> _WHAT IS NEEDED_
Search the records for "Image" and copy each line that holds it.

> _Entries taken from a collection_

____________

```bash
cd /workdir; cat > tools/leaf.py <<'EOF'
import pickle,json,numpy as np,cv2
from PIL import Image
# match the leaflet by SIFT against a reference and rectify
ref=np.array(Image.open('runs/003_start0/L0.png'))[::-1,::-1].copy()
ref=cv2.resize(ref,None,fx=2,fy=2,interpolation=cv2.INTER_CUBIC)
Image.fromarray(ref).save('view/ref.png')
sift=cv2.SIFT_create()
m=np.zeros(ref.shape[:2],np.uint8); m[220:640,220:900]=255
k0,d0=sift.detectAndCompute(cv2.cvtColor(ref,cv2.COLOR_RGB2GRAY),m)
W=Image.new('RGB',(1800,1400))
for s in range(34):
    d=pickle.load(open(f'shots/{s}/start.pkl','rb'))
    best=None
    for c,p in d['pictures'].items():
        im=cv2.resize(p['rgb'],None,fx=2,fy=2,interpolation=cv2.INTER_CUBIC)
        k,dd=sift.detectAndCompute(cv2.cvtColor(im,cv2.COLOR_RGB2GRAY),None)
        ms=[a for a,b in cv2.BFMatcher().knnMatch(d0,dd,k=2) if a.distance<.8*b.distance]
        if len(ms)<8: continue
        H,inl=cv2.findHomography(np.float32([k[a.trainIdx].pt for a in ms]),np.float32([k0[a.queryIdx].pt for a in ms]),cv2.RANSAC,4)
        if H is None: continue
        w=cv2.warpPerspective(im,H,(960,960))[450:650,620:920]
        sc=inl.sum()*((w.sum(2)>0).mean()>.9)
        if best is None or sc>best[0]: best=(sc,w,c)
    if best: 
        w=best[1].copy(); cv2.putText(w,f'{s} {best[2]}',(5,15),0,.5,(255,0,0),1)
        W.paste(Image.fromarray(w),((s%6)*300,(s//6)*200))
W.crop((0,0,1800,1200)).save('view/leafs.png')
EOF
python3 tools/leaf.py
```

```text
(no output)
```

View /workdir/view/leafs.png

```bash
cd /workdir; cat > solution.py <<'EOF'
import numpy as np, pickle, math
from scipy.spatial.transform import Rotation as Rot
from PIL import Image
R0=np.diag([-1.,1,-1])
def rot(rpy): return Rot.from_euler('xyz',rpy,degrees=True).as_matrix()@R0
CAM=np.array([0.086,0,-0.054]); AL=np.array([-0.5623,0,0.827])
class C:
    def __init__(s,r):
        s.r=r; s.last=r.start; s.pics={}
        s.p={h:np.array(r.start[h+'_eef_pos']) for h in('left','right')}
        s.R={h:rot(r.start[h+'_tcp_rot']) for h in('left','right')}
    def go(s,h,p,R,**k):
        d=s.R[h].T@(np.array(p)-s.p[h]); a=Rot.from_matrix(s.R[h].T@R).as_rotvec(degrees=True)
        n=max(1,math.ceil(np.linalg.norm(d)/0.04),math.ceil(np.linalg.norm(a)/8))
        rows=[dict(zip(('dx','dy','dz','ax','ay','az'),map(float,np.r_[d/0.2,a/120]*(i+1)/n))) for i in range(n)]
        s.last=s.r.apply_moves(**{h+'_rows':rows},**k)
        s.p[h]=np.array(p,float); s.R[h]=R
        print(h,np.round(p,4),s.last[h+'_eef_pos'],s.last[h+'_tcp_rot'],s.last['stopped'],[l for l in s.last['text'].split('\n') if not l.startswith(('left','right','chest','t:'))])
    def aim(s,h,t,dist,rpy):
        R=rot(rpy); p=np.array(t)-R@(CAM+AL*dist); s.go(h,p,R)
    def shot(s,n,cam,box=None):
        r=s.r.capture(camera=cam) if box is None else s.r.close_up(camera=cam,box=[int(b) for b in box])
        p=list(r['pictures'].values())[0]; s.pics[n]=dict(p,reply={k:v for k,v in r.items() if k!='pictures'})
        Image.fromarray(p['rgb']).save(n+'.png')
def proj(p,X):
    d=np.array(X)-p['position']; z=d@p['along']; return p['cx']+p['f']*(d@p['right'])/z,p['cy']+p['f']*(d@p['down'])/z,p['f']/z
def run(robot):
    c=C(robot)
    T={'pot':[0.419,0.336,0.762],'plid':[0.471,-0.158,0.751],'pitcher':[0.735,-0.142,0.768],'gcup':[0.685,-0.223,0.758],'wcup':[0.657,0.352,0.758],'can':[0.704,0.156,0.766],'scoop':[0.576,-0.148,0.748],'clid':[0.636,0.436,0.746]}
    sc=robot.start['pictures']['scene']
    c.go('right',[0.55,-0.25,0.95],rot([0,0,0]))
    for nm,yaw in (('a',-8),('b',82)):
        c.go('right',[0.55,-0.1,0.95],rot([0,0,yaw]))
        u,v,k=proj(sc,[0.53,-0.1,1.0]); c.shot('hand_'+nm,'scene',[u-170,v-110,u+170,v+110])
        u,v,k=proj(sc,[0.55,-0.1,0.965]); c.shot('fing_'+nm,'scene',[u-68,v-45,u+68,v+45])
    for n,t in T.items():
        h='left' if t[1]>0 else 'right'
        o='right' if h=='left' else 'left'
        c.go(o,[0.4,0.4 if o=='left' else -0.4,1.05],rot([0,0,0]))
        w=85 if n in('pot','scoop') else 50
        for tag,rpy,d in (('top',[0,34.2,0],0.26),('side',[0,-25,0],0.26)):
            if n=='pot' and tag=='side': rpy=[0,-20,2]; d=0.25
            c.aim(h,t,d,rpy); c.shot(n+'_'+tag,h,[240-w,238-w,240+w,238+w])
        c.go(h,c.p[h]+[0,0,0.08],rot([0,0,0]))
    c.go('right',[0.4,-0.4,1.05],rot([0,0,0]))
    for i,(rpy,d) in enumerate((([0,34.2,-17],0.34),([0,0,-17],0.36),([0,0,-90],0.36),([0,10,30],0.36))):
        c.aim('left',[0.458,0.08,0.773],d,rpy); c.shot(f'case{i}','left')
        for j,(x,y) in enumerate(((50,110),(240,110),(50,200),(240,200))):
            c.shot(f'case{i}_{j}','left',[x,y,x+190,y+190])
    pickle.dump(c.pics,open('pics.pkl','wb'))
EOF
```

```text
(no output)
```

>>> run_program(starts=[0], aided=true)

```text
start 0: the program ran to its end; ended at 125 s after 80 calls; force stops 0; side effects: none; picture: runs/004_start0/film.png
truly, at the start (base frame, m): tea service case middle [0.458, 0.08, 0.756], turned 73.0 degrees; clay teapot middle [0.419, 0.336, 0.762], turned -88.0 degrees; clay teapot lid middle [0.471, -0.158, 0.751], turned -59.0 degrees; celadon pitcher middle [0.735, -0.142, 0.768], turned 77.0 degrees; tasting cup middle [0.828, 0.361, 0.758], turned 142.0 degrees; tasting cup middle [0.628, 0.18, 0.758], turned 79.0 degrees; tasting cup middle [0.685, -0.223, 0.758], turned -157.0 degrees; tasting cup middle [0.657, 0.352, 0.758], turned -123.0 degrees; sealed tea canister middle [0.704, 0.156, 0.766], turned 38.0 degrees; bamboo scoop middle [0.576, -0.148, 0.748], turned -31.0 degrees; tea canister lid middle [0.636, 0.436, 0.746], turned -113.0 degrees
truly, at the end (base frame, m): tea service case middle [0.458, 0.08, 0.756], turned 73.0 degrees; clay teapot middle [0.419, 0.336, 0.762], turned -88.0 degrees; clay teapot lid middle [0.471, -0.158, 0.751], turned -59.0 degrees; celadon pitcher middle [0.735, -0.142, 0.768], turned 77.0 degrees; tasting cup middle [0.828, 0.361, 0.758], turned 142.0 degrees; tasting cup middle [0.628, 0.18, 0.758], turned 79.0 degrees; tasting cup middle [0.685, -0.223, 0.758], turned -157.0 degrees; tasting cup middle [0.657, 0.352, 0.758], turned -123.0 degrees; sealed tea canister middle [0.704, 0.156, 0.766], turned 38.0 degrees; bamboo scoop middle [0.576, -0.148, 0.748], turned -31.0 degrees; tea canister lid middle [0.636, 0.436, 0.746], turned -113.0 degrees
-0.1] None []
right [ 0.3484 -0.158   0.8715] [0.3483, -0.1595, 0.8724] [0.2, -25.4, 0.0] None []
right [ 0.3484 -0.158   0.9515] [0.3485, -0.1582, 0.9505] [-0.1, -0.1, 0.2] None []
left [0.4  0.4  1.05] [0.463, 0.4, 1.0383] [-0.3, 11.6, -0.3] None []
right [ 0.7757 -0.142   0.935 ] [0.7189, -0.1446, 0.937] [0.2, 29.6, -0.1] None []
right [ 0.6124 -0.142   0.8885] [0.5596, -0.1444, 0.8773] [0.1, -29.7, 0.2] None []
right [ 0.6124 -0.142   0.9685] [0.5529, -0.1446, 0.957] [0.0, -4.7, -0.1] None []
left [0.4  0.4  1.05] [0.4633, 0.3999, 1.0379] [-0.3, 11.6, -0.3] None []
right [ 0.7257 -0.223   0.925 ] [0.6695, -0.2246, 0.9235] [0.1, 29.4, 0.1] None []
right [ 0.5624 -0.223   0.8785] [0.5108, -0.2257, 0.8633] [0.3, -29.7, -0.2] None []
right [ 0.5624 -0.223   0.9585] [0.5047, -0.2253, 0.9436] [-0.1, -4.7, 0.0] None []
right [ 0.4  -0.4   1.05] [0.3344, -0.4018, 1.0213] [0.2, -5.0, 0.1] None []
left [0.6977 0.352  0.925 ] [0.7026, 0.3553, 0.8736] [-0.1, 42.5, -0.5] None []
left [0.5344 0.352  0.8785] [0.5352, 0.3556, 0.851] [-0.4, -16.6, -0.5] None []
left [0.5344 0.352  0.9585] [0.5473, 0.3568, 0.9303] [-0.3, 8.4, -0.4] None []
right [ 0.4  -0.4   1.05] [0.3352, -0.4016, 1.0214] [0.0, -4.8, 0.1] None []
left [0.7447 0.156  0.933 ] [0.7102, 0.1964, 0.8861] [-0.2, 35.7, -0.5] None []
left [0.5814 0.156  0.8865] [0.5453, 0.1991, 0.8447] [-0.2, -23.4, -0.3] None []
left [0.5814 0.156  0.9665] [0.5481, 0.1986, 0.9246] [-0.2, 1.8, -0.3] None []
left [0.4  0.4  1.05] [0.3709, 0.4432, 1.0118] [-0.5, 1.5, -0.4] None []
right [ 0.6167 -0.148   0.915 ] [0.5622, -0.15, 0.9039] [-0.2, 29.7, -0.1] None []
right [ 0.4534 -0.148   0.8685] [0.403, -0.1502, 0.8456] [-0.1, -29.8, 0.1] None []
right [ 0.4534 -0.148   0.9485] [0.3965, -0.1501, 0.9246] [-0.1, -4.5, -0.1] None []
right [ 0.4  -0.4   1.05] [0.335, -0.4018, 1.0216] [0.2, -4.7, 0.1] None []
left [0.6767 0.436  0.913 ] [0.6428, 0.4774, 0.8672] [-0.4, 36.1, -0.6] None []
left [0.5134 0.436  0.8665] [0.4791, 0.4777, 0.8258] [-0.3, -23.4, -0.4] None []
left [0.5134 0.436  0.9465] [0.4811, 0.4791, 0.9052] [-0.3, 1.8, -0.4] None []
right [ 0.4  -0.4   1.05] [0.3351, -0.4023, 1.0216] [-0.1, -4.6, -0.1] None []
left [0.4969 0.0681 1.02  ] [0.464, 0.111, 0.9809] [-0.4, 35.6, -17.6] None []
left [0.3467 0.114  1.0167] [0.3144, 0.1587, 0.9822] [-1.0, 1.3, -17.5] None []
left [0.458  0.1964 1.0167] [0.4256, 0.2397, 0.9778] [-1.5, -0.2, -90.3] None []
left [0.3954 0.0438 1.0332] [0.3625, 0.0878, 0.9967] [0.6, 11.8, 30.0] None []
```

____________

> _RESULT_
from PIL import Image
ref=np.array(Image.open('runs/003_start0/L0.png'))[::-1,::-1].copy()
Image.fromarray(ref).save('view/ref.png')
W=Image.new('RGB',(1800,1400))
        W.paste(Image.fromarray(w),((s%6)*300,(s//6)*200))
from PIL import Image
        Image.fromarray(p['rgb']).save(n+'.png')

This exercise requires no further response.